Ellis spent the 1944-1945 academic year teaching music at Johnson C. Smith University in Charlotte, North Carolina, after which she returned to her private studies with Irma and Stefan Wolpe from 1945-1947. She then returned to teaching at Morristown College for two additional years, until enrolling in a Ph.D. program in music at the University of Michigan in 1949. This made Ellis the first Black scholar in the country to enroll in a Ph.D. program in music.  (Eileen Southern, who is recognized as the first Black scholar in the country to receive a Ph.D. in music, enrolled in her graduate program at New York University in 1951 and received the degree in 1961.)

At Michigan, Ellis began exploratory research to support a dissertation on 19th century German piano music, which she titled “A Study of the Schubert, Mendelssohn, Schumann, and Brahms Charakterstuck for Piano.” However, she made it clear in a grant application from the time that her preference was to pursue, in her words, “the music of non-European cultures in general and into African native music in particular.”  She went on to explain, “I plan to make a technical study of the style elements of African primitive music and to evaluate the results.  Later I plan to use this material for comparative studies.”

Unable to receive sufficient financial or intellectual support for the project on African music, Ellis transferred from the University of Michigan to Indiana University in 1954, where she eventually earned her Ph.D. in music in 1969 with a dissertation titled "The French Piano Character Piece of the Nineteenth and Early Twentieth Centuries."

==Career==

Over the course of her seven-decade career, Ellis taught music and French at nearly twenty colleges and high schools in at least fifteen different states. During that time, she was also a successful concert pianist and accompanist. She taught French and served as the choral director at Christiansburg Institute in Cambridge, Virginia, from 1931 to 1936. Additionally, she taught at T.J. Harris High School in Mississippi from 1937-1938; Johnson C. Smith University in North Carolina from 1944-1945; Arkansas Agricultural, Mechanical and Normal College (AM&N) from 1957-1958; George Fox College in Oregon from 1961-1963; Southern University in Louisiana from 1966-1969; Howard University in Washington, D.C. from 1969-1970; and Federal City College in D.C. from 1971-1973. Ellis also worked in both administrative and teaching positions at Morristown College in Tennessee (1929-1931 and 1947-1948) and Wilberforce University in Ohio (1940-1944).

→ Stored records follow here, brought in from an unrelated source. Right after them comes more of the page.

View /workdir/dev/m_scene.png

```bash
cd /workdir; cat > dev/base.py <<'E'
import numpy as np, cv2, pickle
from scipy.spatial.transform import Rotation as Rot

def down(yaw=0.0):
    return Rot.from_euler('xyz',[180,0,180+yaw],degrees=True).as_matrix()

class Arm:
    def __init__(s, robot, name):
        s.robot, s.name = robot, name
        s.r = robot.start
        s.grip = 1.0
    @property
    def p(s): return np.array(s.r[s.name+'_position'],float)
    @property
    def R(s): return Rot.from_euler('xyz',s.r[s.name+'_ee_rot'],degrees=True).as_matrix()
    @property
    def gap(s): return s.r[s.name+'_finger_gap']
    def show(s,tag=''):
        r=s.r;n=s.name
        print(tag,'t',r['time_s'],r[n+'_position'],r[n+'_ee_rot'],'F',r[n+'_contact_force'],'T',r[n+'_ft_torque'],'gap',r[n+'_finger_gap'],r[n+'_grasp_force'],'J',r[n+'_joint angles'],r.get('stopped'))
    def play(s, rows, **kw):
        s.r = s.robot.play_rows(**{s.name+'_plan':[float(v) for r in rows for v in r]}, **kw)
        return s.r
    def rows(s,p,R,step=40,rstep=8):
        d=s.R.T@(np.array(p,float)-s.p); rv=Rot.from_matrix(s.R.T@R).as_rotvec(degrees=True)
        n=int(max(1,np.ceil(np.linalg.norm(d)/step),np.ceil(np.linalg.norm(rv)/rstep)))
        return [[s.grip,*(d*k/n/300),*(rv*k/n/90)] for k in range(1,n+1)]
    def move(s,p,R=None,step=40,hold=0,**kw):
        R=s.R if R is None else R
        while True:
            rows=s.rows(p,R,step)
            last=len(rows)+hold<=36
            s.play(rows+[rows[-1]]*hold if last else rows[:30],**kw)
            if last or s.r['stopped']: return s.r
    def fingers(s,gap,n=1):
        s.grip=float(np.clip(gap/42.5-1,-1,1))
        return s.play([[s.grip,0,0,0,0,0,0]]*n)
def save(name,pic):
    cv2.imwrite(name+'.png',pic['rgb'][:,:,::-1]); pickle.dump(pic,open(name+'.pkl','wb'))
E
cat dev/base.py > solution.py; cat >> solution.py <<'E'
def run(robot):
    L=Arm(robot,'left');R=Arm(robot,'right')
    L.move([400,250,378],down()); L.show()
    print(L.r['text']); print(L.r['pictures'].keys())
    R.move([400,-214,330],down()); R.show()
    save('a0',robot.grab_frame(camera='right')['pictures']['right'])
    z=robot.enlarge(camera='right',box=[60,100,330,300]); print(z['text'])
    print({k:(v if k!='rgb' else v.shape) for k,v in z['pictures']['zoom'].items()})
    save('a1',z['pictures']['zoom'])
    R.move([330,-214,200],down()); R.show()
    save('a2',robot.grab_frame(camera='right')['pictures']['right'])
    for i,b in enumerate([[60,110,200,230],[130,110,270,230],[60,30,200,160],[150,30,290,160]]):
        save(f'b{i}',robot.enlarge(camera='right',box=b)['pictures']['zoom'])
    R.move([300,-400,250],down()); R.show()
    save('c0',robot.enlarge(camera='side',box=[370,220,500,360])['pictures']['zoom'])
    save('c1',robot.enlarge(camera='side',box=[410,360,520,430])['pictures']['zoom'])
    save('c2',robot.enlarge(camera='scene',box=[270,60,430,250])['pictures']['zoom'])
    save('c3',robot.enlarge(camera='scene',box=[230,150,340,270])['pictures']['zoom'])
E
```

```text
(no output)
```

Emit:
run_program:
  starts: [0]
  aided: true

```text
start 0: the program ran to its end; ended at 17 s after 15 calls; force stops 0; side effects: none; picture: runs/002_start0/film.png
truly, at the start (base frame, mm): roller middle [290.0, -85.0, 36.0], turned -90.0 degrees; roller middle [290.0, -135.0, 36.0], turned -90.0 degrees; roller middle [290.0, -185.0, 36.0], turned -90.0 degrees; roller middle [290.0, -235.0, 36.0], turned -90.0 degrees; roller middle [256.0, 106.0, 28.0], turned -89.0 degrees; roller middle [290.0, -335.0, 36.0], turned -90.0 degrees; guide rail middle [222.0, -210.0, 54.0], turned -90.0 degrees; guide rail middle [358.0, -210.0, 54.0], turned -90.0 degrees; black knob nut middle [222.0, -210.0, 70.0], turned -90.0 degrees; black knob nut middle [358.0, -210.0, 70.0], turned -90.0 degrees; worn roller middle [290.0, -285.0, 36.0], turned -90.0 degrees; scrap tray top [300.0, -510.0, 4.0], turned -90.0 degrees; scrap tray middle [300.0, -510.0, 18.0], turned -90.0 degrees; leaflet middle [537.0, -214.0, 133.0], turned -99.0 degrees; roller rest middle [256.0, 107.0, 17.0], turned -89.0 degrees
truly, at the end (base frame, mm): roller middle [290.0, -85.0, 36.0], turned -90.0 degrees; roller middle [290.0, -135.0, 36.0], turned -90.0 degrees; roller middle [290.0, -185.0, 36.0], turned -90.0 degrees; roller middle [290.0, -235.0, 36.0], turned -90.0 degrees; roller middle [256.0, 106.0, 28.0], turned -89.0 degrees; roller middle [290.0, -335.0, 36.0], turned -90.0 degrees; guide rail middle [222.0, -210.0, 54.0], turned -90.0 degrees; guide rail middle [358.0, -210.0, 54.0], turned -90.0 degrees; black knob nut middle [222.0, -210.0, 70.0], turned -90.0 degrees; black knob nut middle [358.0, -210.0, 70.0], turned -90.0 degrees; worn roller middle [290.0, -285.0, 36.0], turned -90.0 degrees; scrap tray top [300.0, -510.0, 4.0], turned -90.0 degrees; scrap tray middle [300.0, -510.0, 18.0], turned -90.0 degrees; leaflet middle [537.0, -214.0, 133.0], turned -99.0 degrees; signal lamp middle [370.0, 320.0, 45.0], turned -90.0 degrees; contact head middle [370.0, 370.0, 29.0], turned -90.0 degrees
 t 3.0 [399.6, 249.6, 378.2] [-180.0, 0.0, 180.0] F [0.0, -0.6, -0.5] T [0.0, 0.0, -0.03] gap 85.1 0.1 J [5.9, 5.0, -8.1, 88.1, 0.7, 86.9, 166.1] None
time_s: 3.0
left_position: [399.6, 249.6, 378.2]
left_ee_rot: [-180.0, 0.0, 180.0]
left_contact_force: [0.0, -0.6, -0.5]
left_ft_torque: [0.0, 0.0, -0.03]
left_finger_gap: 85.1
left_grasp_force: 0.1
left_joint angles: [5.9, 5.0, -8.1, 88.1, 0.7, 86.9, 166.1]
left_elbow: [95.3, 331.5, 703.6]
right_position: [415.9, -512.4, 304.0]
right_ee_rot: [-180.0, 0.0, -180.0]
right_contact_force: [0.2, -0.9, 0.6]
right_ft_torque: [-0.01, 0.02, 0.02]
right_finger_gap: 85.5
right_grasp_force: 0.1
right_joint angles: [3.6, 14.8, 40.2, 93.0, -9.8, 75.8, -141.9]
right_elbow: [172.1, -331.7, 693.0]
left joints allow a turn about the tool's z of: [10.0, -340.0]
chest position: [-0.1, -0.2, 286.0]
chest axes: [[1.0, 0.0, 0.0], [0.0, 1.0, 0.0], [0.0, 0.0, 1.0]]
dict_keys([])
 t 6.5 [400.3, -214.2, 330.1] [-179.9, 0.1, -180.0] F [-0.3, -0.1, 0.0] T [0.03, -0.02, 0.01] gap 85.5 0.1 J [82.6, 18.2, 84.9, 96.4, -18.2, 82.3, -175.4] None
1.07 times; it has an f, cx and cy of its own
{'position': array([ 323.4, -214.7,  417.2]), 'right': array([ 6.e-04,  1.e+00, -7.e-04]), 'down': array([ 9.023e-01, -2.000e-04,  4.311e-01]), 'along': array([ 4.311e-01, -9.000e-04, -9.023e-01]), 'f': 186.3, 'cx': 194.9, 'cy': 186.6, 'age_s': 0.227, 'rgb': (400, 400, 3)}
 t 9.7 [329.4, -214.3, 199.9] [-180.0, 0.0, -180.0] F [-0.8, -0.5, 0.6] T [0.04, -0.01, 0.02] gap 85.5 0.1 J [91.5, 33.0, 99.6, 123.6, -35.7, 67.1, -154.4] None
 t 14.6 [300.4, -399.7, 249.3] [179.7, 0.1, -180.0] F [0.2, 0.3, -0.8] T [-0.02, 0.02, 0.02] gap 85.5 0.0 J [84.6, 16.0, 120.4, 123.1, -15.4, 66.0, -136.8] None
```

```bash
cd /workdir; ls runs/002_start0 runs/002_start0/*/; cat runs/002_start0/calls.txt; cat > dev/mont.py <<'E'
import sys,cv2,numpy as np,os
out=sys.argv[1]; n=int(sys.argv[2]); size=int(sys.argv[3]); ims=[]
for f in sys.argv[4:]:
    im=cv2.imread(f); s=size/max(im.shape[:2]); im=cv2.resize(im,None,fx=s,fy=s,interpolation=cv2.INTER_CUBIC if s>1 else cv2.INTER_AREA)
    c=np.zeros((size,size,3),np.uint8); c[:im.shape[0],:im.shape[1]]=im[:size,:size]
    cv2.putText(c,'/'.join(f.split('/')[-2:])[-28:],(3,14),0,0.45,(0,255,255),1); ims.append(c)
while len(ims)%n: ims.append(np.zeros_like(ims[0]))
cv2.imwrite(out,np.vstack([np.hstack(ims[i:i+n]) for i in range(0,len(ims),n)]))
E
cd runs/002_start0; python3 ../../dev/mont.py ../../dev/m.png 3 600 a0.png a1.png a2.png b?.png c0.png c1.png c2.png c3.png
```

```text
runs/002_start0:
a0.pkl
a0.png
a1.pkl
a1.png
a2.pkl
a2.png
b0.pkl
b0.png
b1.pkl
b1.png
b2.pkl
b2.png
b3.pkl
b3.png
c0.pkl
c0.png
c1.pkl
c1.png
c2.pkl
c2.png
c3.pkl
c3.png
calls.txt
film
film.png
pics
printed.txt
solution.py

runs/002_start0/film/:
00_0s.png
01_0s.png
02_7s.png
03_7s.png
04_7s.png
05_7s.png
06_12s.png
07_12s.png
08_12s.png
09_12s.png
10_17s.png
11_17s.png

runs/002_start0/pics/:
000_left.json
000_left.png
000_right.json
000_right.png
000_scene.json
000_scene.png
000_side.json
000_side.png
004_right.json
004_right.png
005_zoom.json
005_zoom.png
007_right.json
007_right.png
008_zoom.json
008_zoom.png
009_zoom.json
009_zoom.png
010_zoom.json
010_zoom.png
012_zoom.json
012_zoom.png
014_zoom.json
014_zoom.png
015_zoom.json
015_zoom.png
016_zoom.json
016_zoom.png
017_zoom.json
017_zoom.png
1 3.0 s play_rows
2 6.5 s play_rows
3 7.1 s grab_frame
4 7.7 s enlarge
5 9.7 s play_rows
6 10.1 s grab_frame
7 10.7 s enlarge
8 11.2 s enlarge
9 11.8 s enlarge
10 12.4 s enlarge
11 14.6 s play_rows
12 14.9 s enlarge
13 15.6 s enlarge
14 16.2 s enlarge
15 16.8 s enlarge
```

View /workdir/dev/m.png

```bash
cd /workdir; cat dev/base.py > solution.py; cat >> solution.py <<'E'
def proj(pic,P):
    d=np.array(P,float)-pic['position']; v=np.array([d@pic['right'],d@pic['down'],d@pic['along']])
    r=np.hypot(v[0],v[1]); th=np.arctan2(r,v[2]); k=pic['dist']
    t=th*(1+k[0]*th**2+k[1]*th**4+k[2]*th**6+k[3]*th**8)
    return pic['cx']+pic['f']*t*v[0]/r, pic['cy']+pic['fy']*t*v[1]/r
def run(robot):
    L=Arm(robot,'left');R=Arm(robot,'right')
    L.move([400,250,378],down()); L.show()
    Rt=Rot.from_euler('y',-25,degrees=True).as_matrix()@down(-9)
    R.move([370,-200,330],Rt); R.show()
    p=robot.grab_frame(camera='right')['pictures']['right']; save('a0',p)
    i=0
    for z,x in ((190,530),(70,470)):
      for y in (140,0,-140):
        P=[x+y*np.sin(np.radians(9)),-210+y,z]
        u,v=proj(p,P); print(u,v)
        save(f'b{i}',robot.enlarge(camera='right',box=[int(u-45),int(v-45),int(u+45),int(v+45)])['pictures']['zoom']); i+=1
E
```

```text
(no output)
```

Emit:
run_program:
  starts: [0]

Ellis was involved in several professional organizations, including Mu Phi Epsilon, Phi Lambda Theta, the American Association of University Professors, the American Musicological Society, Music Teachers National Association, and the National Guild of Piano Teachers.

==Negro Music Festival==

Ellis returned to Johnson City in the summer of 1947 to organize the "Negro Music Festival," which she worked with a local white organization, Wednesday Morning Music Club, to host on the campus of East Tennessee State College which was a racially segregated campus at the time. It was the first time a Black music festival in the South was presented by a white music club. The festival featured music exclusively by Black composers, performed exclusively by Black musicians. She worked tirelessly on the festival for three years, which was delayed due to WWII and Ellis' other professional commitments. The festival involved over 200 performers, all who came from seven different cities in east Tennessee. One of the Wednesday Morning Music Club members praised the event in writing, noting that there was a large audience from Johnson City as well as nearby towns.

==Community Involvement==

Ellis initiated a local chapter of the National Association of Negro Musicians in Washington, D.C. and served as the chapter's president for six years, from 1975-1981.

==Awards==

In 2000, Ellis was made the first inductee to the Washington, D.C. Hall of Fame for Cultural Arts.

==Death==

Ellis lived to be 97, and died on February 19, 2004.